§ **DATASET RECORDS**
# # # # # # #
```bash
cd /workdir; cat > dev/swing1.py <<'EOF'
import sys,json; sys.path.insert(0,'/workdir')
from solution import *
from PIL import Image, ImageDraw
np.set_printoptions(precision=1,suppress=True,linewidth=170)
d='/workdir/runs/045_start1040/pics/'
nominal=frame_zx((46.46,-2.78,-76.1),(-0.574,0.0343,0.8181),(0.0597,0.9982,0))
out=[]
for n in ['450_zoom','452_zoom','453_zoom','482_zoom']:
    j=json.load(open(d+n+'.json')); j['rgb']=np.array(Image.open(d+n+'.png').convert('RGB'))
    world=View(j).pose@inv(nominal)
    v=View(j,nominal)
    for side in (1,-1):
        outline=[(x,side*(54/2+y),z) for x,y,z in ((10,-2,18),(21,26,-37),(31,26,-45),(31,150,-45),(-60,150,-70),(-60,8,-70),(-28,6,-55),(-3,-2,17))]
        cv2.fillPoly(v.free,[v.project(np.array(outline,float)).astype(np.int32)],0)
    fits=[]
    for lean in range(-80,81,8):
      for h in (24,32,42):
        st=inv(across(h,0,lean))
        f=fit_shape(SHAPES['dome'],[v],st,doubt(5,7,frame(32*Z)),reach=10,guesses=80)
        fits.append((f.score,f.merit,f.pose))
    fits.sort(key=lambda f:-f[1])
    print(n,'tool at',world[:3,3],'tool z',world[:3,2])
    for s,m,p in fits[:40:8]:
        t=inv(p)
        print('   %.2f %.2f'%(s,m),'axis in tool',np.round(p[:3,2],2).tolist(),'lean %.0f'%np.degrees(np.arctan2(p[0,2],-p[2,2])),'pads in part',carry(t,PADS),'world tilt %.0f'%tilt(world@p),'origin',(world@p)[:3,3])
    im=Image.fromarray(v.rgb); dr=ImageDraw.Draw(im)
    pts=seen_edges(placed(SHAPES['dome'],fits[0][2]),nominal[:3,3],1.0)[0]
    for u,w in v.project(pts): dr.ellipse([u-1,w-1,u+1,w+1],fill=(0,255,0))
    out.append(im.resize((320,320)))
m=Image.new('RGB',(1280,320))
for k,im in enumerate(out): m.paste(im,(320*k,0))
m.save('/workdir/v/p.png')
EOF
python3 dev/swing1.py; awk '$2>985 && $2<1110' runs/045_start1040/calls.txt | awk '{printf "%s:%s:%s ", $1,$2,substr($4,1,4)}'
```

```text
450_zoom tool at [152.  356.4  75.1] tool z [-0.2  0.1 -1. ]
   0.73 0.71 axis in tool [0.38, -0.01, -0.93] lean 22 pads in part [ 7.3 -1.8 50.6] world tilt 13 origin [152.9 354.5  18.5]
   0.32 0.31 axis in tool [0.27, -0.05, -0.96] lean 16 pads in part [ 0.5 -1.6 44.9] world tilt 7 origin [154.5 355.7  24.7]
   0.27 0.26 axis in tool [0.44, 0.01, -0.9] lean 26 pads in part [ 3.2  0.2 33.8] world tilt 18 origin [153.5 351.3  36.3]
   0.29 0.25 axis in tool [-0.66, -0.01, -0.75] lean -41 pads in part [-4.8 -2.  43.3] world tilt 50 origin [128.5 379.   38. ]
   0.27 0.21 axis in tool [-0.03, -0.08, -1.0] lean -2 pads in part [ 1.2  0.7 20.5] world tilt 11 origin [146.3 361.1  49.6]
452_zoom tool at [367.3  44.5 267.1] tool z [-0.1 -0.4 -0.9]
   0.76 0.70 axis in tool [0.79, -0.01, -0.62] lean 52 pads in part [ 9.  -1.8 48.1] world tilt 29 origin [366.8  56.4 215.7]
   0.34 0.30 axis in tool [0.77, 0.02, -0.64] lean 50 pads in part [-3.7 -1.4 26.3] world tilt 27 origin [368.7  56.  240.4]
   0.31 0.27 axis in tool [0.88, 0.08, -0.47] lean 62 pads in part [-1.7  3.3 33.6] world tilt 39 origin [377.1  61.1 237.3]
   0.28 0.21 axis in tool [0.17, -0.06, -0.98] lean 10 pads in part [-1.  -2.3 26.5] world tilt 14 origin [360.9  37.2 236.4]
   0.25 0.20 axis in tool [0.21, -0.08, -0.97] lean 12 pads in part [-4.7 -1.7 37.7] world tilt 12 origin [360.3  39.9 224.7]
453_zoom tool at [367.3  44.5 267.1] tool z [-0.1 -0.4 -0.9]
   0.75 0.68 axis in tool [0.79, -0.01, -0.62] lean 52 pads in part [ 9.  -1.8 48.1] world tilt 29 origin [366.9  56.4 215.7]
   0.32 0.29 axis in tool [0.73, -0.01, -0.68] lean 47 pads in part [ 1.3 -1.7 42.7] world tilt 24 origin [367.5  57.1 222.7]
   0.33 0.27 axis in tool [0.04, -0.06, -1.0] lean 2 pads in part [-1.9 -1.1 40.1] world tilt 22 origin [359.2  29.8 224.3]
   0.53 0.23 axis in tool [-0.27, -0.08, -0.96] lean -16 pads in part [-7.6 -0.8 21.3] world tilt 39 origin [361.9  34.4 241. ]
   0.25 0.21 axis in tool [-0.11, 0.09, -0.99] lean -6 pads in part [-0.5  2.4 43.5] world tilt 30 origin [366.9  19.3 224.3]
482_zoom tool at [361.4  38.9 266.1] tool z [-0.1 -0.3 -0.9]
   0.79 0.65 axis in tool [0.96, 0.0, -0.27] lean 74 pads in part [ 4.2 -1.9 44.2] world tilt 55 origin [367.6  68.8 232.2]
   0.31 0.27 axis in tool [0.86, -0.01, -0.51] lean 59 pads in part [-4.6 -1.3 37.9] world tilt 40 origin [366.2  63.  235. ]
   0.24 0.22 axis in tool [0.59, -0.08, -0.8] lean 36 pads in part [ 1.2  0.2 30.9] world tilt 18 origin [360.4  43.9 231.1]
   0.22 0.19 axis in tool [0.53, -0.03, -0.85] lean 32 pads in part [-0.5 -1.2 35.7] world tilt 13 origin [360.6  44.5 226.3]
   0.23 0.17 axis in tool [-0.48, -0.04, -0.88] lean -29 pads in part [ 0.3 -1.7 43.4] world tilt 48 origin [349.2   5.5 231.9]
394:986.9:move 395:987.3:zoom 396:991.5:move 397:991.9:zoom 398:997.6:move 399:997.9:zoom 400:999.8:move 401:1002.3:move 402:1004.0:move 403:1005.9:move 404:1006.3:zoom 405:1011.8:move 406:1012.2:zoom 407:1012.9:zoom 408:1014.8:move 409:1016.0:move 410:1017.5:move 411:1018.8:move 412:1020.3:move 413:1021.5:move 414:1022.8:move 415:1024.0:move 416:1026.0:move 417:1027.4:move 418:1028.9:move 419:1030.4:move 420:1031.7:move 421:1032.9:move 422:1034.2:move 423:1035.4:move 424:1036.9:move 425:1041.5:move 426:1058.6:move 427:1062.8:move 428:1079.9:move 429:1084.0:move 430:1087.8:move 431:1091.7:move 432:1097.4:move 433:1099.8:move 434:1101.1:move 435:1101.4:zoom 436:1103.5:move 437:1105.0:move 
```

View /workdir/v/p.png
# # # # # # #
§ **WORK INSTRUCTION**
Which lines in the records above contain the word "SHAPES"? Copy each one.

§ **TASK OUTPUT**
        f=fit_shape(SHAPES['dome'],[v],st,doubt(5,7,frame(32*Z)),reach=10,guesses=80)
    pts=seen_edges(placed(SHAPES['dome'],fits[0][2]),nominal[:3,3],1.0)[0]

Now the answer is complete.